In today’s giant experiments — like the Large Hadron Collider — the dance becomes even more complicated. Detectors are so vast and collisions so many that automated triggers have to decide, in a millionth of a second, which events are worth recording. What if the trigger, pre-loaded with expectations from current theory, throws out a signal that would have revealed something new? Physicist Wolfgang Panofsky (1919–2007) worried about exactly that: “What is the extent to which we are negating the discovery potential of very-high-energy proton machines by the necessity of rejecting, a priori, the events we cannot afford to record?”

Then there’s the look-elsewhere effect. Suppose you search for a predicted particle in a wide energy range. You spot a juicy signal in one narrow bin. But the probability of finding some signal somewhere in the whole range is much higher than finding it exactly there. How much more should you look before declaring discovery? When experimenters hunted for the Higgs boson, theorists favored a relaxed standard, believing prior theory already pointed where to look. Experimentalists insisted on a tough five-sigma threshold, wanting the data to shout over any random blip. The disagreement reveals that even the most mathematical part of science — statistics — still rests on judgments about how much to trust theory.

Why Trust Experiments at All? (And What It Means for You)

It can feel unsettling. If even the pros argue about when an experiment is convincing, how can you trust that the medicine you take or the weather forecast you read is based on solid ground? This is where the toolbox matters — not because it removes all doubt, but because it builds a web of reasons that is hard to dismiss.

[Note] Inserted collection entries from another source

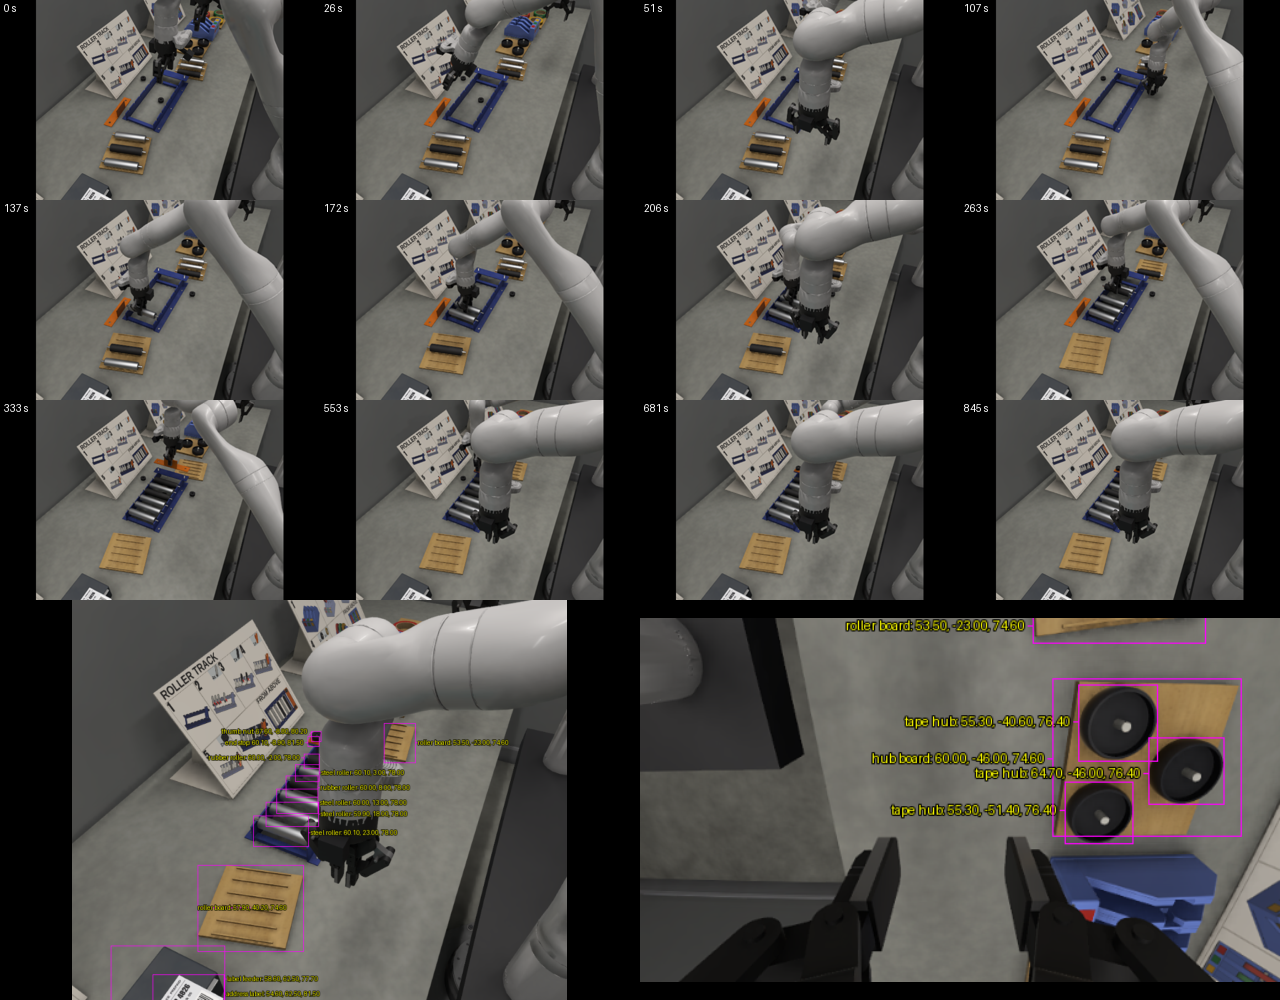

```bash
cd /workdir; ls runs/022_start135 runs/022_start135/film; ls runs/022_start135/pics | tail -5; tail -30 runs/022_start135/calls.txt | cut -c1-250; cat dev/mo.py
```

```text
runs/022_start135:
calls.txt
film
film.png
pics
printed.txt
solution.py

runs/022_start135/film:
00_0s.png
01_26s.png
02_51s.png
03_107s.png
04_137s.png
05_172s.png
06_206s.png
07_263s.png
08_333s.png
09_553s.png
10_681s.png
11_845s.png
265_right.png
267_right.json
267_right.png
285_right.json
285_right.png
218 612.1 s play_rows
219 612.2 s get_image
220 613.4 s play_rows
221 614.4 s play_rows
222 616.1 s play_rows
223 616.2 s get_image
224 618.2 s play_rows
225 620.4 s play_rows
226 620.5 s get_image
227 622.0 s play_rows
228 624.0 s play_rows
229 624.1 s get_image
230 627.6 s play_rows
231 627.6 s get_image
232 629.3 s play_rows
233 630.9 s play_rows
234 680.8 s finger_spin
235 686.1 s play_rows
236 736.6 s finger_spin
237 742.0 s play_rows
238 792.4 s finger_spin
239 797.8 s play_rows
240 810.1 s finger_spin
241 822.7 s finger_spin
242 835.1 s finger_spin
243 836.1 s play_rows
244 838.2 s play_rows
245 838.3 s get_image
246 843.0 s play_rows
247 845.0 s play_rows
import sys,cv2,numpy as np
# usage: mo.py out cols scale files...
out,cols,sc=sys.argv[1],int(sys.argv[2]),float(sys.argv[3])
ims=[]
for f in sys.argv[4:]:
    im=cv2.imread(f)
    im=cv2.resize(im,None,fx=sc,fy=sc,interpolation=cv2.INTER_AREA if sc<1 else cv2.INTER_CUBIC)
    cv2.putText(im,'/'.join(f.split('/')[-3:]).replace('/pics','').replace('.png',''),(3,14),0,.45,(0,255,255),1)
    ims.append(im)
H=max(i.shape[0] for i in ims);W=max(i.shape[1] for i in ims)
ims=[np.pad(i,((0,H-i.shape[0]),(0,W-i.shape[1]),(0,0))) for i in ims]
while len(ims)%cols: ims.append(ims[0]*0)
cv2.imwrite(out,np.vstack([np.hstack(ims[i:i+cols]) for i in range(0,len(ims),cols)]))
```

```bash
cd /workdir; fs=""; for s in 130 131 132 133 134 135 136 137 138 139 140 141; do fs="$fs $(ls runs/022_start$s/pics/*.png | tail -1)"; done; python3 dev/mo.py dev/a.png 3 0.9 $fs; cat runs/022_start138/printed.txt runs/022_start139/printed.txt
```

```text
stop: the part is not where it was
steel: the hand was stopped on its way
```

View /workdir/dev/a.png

The same epistemological strategies that Hacking found in physics show up in biology too. In the 1950s, H. B. D. Kettlewell wanted to test why darker peppered moths were becoming more common in polluted industrial areas. He used human observers to judge camouflage, released moths into enclosures with birds, and then performed large mark-release-recapture experiments in the wild — checking each step against possible errors. He even filmed birds preying on the moths to nail down that conspicuousness was the real factor. His toolbox was the same as a physicist’s: calibration, independent confirmation, and elimination of alternatives.

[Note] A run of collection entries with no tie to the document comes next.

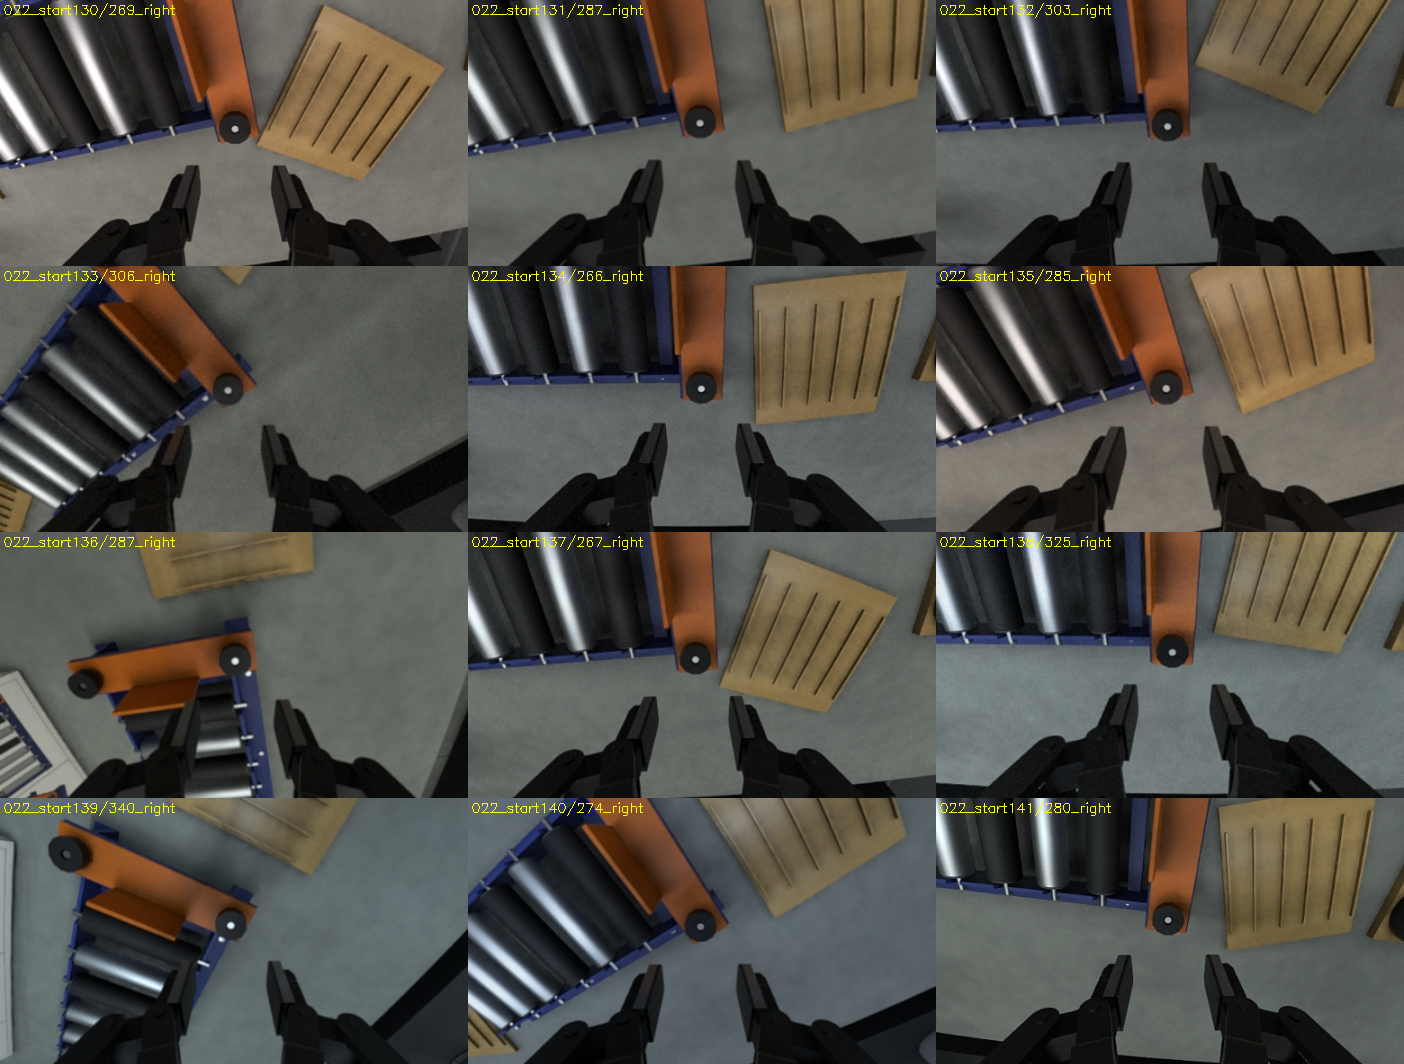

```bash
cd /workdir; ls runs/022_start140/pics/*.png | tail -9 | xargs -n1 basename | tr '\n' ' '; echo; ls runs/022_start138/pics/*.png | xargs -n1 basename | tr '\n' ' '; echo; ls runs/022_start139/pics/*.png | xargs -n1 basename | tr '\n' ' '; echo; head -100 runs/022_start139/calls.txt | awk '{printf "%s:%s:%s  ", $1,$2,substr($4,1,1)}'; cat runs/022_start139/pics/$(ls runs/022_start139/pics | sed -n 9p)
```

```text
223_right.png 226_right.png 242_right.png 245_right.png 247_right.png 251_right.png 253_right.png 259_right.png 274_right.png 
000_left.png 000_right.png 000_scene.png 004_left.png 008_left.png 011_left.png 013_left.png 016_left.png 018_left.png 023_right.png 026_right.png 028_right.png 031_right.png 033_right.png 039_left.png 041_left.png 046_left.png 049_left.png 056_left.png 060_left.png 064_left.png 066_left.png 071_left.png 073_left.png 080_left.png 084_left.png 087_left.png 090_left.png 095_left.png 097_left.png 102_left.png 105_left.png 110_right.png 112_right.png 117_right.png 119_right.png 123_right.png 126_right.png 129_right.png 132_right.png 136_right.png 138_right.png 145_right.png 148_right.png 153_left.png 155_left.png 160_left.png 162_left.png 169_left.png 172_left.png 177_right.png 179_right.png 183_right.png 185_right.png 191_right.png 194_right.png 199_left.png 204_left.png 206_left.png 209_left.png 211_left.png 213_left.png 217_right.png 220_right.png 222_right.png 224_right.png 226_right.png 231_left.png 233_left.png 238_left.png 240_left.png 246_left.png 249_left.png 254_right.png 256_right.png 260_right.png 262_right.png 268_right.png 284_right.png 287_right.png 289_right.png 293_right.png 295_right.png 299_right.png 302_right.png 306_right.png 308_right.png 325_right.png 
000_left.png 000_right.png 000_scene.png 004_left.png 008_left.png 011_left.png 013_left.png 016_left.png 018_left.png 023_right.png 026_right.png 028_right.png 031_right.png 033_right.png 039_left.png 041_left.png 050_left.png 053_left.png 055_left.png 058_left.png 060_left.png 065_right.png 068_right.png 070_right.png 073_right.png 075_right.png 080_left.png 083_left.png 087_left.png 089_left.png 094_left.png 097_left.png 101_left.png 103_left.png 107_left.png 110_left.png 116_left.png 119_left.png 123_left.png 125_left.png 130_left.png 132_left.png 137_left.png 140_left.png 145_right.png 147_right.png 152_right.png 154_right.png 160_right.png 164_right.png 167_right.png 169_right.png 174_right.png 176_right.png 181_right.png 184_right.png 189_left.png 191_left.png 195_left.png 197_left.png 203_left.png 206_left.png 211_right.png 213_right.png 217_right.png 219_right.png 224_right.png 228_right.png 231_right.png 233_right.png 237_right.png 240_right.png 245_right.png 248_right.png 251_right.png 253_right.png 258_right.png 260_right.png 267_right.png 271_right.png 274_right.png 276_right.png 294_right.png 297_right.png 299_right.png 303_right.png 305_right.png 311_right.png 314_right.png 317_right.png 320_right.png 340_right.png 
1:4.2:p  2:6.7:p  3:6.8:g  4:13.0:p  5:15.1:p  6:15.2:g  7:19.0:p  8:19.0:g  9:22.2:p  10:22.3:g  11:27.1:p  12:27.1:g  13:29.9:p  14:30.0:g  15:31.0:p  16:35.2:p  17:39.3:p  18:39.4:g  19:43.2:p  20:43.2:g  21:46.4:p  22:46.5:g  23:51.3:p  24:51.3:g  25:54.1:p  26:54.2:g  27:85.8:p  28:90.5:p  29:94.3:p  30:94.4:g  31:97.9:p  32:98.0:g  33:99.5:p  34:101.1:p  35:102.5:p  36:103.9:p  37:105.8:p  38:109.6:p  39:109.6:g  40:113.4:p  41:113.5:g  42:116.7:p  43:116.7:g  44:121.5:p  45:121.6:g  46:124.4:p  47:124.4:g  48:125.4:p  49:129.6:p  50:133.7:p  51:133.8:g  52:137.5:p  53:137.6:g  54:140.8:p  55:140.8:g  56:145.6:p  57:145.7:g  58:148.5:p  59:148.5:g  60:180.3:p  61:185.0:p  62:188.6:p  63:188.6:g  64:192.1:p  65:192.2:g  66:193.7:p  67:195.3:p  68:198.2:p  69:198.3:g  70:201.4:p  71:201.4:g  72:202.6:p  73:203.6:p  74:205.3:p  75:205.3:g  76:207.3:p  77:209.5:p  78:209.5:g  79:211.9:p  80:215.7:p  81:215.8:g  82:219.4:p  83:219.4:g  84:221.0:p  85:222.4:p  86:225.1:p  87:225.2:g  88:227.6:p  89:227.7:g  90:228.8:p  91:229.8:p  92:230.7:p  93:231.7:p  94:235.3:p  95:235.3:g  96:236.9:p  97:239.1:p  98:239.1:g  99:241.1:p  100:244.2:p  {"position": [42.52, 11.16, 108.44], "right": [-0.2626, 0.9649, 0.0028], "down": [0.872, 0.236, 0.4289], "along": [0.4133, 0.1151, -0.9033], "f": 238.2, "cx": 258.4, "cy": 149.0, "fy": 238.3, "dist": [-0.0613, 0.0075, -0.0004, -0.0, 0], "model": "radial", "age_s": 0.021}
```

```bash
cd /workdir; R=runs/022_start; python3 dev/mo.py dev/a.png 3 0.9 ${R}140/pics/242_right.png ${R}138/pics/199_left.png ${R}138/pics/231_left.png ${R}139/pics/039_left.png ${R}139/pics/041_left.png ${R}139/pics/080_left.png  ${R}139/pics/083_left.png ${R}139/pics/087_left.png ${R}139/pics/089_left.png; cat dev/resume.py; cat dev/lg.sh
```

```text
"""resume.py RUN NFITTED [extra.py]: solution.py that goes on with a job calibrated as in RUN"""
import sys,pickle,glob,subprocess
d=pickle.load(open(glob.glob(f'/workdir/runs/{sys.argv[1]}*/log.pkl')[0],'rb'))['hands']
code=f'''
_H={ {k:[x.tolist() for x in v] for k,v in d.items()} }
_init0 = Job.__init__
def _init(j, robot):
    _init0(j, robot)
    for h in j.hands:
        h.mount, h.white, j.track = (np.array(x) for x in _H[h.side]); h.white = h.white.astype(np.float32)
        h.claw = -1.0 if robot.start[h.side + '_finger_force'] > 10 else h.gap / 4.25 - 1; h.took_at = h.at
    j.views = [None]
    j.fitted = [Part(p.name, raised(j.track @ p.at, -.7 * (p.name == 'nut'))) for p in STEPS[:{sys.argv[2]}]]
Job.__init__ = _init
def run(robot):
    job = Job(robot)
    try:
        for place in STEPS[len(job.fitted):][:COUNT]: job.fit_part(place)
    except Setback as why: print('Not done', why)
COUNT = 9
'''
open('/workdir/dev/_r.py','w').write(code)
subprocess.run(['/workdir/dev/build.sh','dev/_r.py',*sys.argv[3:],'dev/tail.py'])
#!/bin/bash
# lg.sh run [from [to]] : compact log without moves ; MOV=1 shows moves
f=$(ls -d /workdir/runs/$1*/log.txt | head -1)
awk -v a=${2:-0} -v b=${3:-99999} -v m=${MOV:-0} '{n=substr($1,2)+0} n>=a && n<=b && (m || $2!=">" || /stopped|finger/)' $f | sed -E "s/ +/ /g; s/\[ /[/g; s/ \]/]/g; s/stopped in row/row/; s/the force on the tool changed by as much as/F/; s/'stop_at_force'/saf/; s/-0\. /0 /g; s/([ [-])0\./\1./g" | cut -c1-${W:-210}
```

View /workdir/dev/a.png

So, the next time you build a volcano for a science fair — or watch a news story about a new vaccine — remember: the confidence you feel rests on centuries of learning how to check work, argue openly, and, when necessary, change your mind. Scientific facts are not handed down from a mountaintop; they are built, scrutinized, and sometimes knocked down and rebuilt. That’s exactly what makes them strong.

Think about it

  1. If two honest experimenters both use all the checking strategies and still get opposite results, what should the rest of us believe — and why?
  2. Can you think of a situation in your own life where you were fooled by something that seemed like a clear pattern but was really a coincidence? How did you figure it out?
  3. Should we trust an experiment more if it matches a beautiful theory, or should that make us more suspicious?